Future-Proof, Tamper-Proof RNG: Discussing the Vulnerabilities of Traditional RNG
future-proof, tamper-proof rng:
discussing the vulnerabilities of traditional rng
We know that complete transparency of the draw process is the key to a trustworthy RNG draw. Our RNG hardware detects any software, hardware, or integrity errors. We have revolutionized the available level of security in the RNG draw, by incorporating 100% fault and fraud detection into the random numbers generation and verification methods.
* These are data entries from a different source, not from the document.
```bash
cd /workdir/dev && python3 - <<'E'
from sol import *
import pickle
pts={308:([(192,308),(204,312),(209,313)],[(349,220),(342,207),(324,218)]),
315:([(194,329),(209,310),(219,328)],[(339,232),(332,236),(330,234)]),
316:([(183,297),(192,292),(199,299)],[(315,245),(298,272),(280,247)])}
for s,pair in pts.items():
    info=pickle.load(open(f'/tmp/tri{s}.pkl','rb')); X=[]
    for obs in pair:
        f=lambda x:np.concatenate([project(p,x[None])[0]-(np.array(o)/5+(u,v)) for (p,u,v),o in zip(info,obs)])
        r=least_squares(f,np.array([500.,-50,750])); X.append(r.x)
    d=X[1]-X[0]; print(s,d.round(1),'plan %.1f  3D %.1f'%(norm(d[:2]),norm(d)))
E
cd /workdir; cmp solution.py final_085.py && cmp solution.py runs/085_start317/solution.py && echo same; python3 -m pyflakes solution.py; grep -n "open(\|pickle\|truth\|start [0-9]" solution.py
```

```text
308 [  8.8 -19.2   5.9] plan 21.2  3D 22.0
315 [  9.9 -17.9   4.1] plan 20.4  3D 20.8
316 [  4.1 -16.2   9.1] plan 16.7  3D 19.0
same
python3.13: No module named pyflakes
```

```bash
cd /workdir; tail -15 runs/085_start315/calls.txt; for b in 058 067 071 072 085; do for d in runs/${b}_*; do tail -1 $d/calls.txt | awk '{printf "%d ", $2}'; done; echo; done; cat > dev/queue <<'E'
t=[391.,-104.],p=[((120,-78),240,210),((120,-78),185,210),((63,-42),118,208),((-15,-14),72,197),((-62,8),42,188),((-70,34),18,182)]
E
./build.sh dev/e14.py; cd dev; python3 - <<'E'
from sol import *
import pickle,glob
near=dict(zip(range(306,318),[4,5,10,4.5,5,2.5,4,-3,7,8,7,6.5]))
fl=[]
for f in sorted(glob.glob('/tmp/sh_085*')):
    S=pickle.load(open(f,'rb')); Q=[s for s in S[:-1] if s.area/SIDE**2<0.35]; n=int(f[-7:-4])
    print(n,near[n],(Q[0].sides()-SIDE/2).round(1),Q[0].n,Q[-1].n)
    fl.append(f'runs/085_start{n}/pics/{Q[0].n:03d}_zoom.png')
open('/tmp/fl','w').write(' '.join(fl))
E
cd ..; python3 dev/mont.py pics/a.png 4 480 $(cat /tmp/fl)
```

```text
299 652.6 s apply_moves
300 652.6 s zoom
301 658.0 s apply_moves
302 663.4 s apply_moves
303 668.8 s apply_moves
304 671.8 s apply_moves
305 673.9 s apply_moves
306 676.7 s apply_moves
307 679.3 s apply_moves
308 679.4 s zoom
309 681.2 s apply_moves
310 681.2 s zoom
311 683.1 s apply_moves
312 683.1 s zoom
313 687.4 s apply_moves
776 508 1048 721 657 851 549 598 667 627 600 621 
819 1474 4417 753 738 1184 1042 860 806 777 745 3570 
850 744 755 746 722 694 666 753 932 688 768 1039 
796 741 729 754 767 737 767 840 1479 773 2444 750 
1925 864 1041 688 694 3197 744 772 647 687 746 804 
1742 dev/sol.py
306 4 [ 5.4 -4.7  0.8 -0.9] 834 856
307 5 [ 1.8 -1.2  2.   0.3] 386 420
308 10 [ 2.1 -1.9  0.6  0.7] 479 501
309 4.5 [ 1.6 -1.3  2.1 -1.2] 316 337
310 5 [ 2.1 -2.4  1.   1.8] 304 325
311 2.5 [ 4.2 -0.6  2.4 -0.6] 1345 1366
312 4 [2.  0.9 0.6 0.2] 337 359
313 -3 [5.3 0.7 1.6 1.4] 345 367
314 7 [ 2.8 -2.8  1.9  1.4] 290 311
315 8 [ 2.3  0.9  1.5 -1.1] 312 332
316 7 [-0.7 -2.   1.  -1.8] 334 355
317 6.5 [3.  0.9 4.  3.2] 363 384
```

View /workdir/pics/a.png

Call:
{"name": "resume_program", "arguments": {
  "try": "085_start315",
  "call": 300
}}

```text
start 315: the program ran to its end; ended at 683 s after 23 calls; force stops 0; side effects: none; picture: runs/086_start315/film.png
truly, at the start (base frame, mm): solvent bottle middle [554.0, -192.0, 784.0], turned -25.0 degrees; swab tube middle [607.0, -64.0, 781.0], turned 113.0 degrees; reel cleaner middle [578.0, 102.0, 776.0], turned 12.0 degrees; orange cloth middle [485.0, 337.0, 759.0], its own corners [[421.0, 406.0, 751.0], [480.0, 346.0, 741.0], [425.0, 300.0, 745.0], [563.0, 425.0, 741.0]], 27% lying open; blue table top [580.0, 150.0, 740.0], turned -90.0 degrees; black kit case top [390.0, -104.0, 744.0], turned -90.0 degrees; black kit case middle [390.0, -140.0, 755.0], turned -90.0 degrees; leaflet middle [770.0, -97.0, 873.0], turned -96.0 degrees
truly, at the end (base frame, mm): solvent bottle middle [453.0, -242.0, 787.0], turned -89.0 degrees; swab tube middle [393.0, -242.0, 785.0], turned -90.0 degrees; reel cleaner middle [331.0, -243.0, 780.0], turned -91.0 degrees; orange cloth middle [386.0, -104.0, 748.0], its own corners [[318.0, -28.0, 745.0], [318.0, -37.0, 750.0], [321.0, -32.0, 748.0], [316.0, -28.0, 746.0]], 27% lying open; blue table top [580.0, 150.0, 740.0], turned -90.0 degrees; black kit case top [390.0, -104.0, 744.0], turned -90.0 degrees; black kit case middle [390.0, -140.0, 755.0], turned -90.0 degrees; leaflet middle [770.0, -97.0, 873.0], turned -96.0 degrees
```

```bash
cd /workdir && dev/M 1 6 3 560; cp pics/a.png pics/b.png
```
Traditional RNG security is built around protective security. This type of security has been consistently increasing in most lotteries and RNG vendors have updated their protective security measures. Such measures include background checks of all personnel, the use of only verified vendors, the creation of a secure environment with restricted access, the development of security procedures, role separation for the draw staff, digital signing of draw reports, certification, and code review, etc. In addition, in some locations – including in most US states – RNG machines are designed to be on an isolated system that is not connected to a gaming system. However, even when the RNG is isolated it can be vulnerable to insider attacks, and insider attacks make up the large majority of security breaches across most industries. We refer to traditional RNGs as RNGs that have protective security, as described above, and limited detection capabilities. We note that not all traditional RNGs are alike, and there may be additional security measures used to enhance security. However, unless the RNG system offers all-encompassing fault and fraud detection ensured by nonrepudiation, the RNG system will be vulnerable to obscure faults and insider fraud that can go undetected.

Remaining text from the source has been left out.